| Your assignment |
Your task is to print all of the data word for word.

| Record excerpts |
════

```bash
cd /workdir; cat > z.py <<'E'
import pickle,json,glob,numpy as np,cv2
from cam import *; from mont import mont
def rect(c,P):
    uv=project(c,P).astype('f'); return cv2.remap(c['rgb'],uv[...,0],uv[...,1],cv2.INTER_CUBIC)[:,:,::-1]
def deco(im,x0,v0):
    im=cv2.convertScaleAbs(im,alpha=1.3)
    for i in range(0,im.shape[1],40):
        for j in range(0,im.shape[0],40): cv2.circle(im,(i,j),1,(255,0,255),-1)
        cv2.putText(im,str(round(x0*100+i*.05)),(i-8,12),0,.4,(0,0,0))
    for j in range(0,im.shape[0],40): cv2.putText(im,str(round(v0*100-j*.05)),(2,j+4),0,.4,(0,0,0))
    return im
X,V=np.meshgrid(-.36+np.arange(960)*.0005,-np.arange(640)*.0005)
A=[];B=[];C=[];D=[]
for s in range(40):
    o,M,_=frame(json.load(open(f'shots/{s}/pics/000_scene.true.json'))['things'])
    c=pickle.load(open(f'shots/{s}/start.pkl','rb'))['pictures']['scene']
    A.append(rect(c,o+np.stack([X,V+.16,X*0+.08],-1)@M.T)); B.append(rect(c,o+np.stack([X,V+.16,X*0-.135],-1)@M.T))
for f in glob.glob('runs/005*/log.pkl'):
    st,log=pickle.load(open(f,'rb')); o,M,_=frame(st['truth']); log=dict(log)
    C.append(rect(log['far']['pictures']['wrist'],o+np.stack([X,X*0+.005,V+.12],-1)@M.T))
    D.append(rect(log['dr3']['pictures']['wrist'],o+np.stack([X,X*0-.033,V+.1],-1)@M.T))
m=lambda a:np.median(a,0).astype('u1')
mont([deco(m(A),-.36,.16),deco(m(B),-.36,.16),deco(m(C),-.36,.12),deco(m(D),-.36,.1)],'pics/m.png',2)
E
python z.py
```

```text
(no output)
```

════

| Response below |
```bash
cd /workdir; cat > z.py <<'E'
import pickle,json,glob,numpy as np,cv2
from cam import *; from mont import mont
def rect(c,P):
    uv=project(c,P).astype('f'); return cv2.remap(c['rgb'],uv[...,0],uv[...,1],cv2.INTER_CUBIC)[:,:,::-1]
def deco(im,x0,v0):
    im=cv2.convertScaleAbs(im,alpha=1.3)
    for i in range(0,im.shape[1],40):
        for j in range(0,im.shape[0],40): cv2.circle(im,(i,j),1,(255,0,255),-1)
        cv2.putText(im,str(round(x0*100+i*.05)),(i-8,12),0,.4,(0,0,0))
    for j in range(0,im.shape[0],40): cv2.putText(im,str(round(v0*100-j*.05)),(2,j+4),0,.4,(0,0,0))
    return im
X,V=np.meshgrid(-.36+np.arange(960)*.0005,-np.arange(640)*.0005)
A=[];B=[];C=[];D=[]
for s in range(40):
    o,M,_=frame(json.load(open(f'shots/{s}/pics/000_scene.true.json'))['things'])
    c=pickle.load(open(f'shots/{s}/start.pkl','rb'))['pictures']['scene']
    A.append(rect(c,o+np.stack([X,V+.16,X*0+.08],-1)@M.T)); B.append(rect(c,o+np.stack([X,V+.16,X*0-.135],-1)@M.T))
for f in glob.glob('runs/005*/log.pkl'):
    st,log=pickle.load(open(f,'rb')); o,M,_=frame(st['truth']); log=dict(log)
    C.append(rect(log['far']['pictures']['wrist'],o+np.stack([X,X*0+.005,V+.12],-1)@M.T))
    D.append(rect(log['dr3']['pictures']['wrist'],o+np.stack([X,X*0-.033,V+.1],-1)@M.T))
m=lambda a:np.median(a,0).astype('u1')
mont([deco(m(A),-.36,.16),deco(m(B),-.36,.16),deco(m(C),-.36,.12),deco(m(D),-.36,.1)],'pics/m.png',2)
E
python z.py
```

```text
(no output)
```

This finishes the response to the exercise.